Önce peynircime gittim.
Yorgun hatta perişan görünüyordu.
“Hayırdır hasta değilsin inşallah” dedim.
“Yok Fatih Bey, 5 gündür imanımız gevredi. 3 aylık işi bir haftada yaptık. Mal yetiştiremedik. Evden oğlan geldi, okullar kapandığı için kızım da yardıma geldi yetişemedik. Merak ediyorum bu kadar aldıkları şeyi ne yapacaklar?” dedi.
Oradan çıktım manava gittim.
Onun durumu daha beter.
“Perişanız abi” dedi.
Mal yetiştirememişler.
“Bu kadar almayın bozulur diyoruz dinlemiyorlar” meyve sebze kilo kilo gitmiş.
“Dün gelsen rezalet vardı abi. (Yakındaki lüks bir sitenin adını vererek) kadınlar akın etti. Patatesleri 10 kilo, 20 kilo, soğanları 10 kilo 20 kilo aldılar. Sonunda kapıya kamyon dayadık oradan verdik. Akşama doğru bir hanım 15 kilo patates aldı ve son patatesti. Bir başka hanım ‘Birazını bıraksanız da biz de alabilsek bencillik yapmayın’ deyince kıyamet koptu. Patatesler havada uçuştu. Range Rover’ın camına portakal attılar” diye anlattı rezaleti. Bana patates kaldı mı diye sordum. “Yok abi. Yarın hali dezenfekte edecekler. Mal gelmez. Cumaya gelirsen veririm” dedi.
Oradan kasaba geçtim.
Vitrin boş.
“Geçen çarşambadan beri talan sürüyor. Bonfile, pirzola istersen yok. Biraz kuşbaşı çıkartırım. Biraz da kıyma” dedi.
“Tavuk var mı?” dedim.
“Kara gün için sakladığım bir tane arkada var. İstersen onu vereyim” dedi.
Ne yalan söyleyeyim. Aldım.
Durum gerçekten bu.
Ve bunu yapanlar kim biliyorsunuz değil mi?

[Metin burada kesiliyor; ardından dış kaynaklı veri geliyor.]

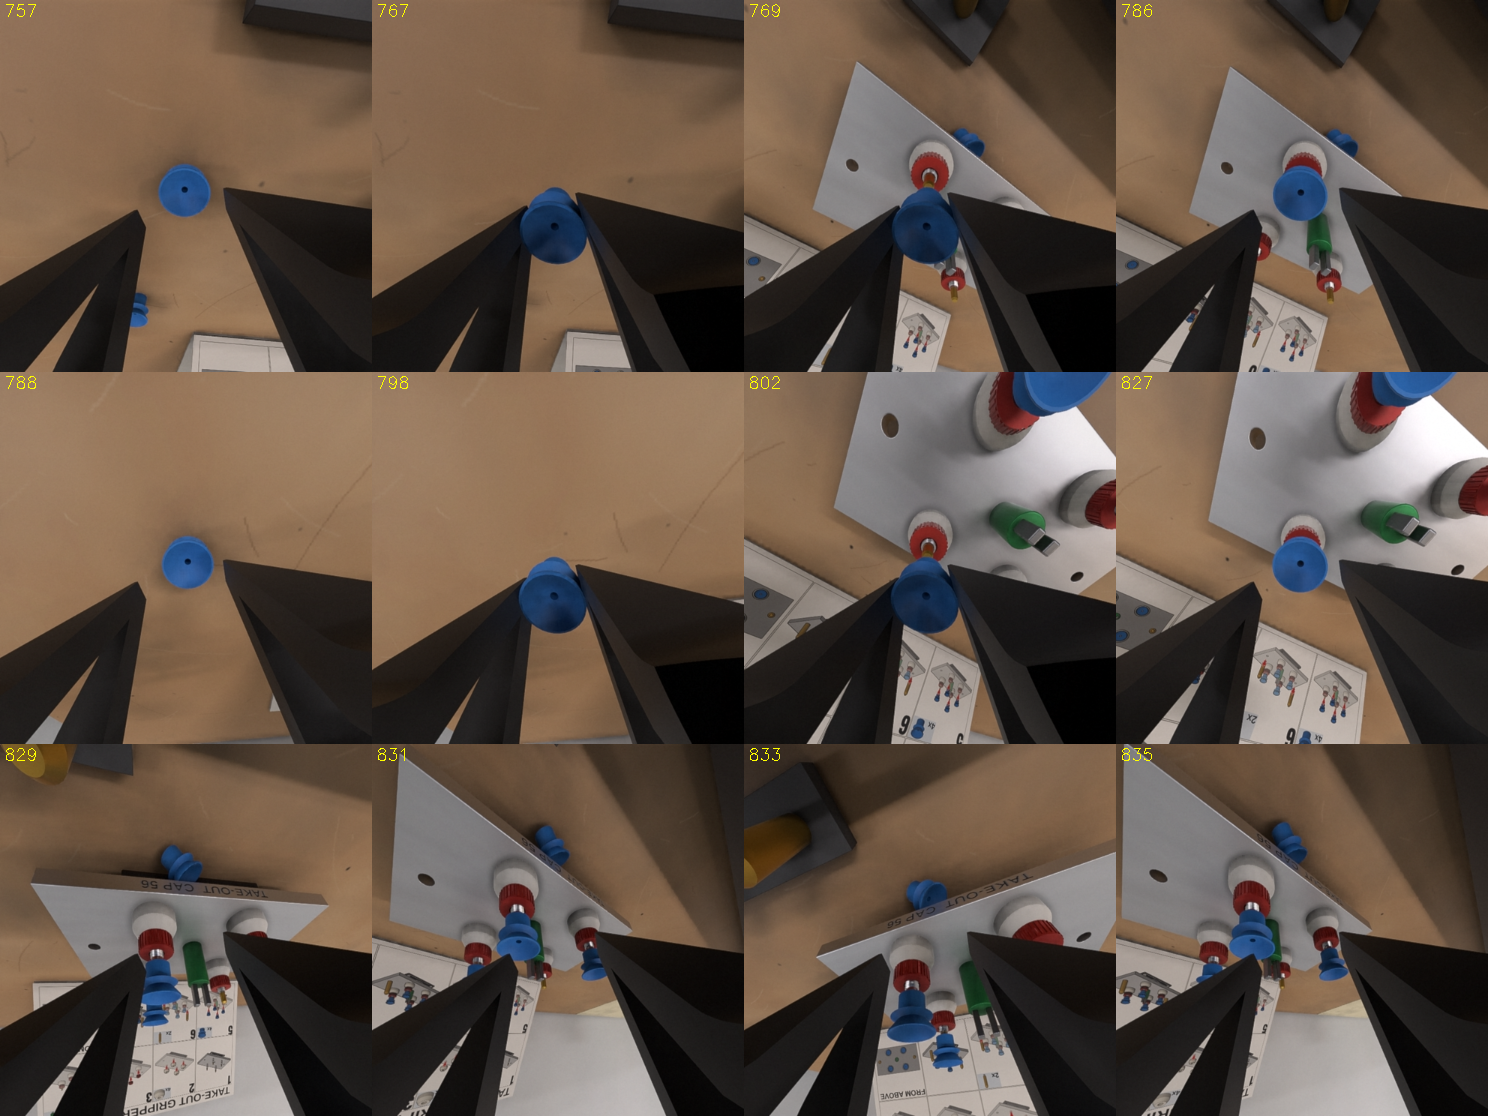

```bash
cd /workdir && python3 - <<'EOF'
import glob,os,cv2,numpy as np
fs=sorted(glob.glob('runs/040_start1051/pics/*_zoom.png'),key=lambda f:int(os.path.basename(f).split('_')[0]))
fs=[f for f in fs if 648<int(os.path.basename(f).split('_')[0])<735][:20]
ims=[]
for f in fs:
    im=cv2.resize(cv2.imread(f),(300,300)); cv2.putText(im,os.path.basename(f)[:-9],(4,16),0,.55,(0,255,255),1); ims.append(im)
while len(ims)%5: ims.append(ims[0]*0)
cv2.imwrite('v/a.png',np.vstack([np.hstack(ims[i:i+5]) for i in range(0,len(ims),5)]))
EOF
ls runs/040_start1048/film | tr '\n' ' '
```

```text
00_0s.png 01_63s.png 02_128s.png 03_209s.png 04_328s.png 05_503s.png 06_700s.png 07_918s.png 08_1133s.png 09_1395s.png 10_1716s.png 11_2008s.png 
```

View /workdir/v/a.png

Sabah akşam sosyal medyaya “bilinçli insan” fotoğrafları koyup “Tedbirli olun ama panik yapmayın” diyenler.
Ah, ah!
Kiminiz kaçıp Bodrum’a gittiniz.
Kiminiz de bilmiş bilmiş yazıp, ilkel ilkel davranıyorsunuz.
Çok iyi biliyoruz sizi.
Çok.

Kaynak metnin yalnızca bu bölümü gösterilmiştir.